Sur le plan de la rémunération, le sénateur propose d’instituer une « juste rémunération supplémentaire » pour les « inventions de service » brevetables, basée sur un système à double niveau :

-- une prime forfaitaire dont le montant serait évalué en tenant compte de l'intérêt économique de l'invention, des fonctions du salarié dans l'entreprise et du rôle de cette dernière dans le processus d'invention.

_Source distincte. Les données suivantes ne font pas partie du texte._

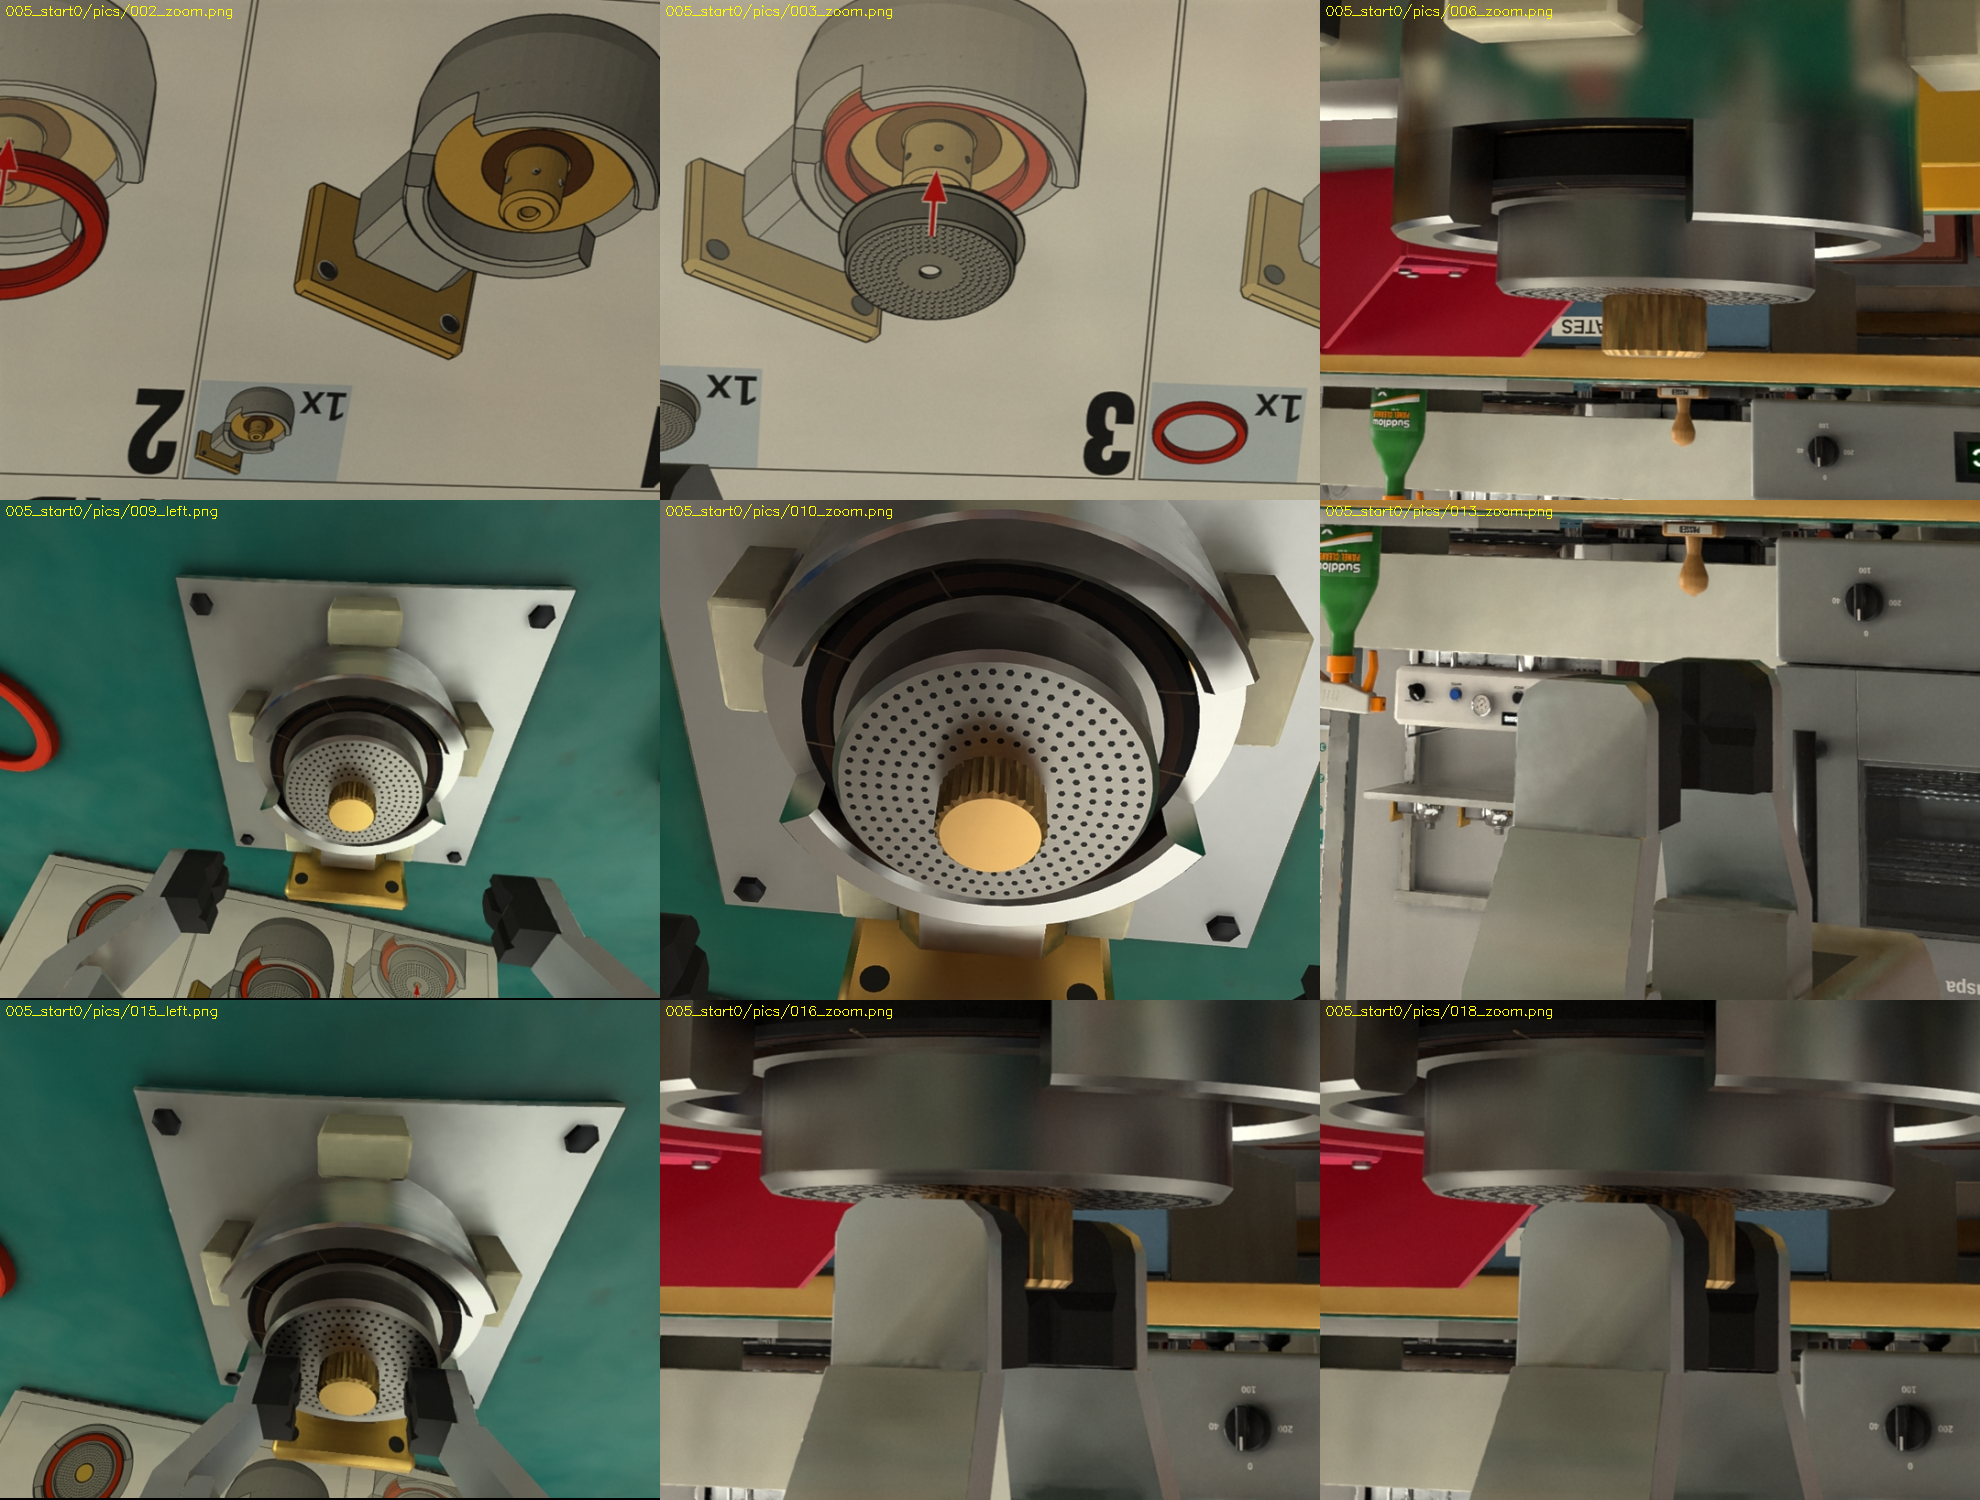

Cette prime serait versée dans un délai maximum d’un an à compter de la date de réception de la déclaration de l'invention, y compris lorsque l'inventeur a quitté l'entreprise.

-- une rémunération supplémentaire « additionnelle » qui serait versée si l'invention est exploitée et a procuré des « avantages substantiels à l'entreprise ». De tels avantages seraient évalués sur la base d'un bilan d'exploitation de l'invention établi par l'employeur et communiqué à l'inventeur (même si celui-ci a quitté l’entreprise) dans un délai compris entre cinq et vingt ans à compter de la date de réception de la déclaration de l'invention. Le versement de cette rémunération supplémentaire « additionnelle » interviendrait dans un délai maximum d’un an à compter de la date de réception du bilan d’exploitation.

A ce stade, cette proposition de loi nous semble être trop floue dans ses concepts. Par exemple, qu’entendons-nous par « avantages substantiels à l'entreprise » ? Par ailleurs, cette proposition peut également apparaître comme peu adaptée en termes de délai. Est-ce qu’une rémunération « additionnelle » pouvant intervenir 20 ans après la réalisation de l’invention pourrait avoir un réel effet incitatif ? La proposition de loi sera examinée par l’une des Commissions du Sénat dès la prochaine rentrée parlementaire et fera probablement l’objet de nombreux remaniements.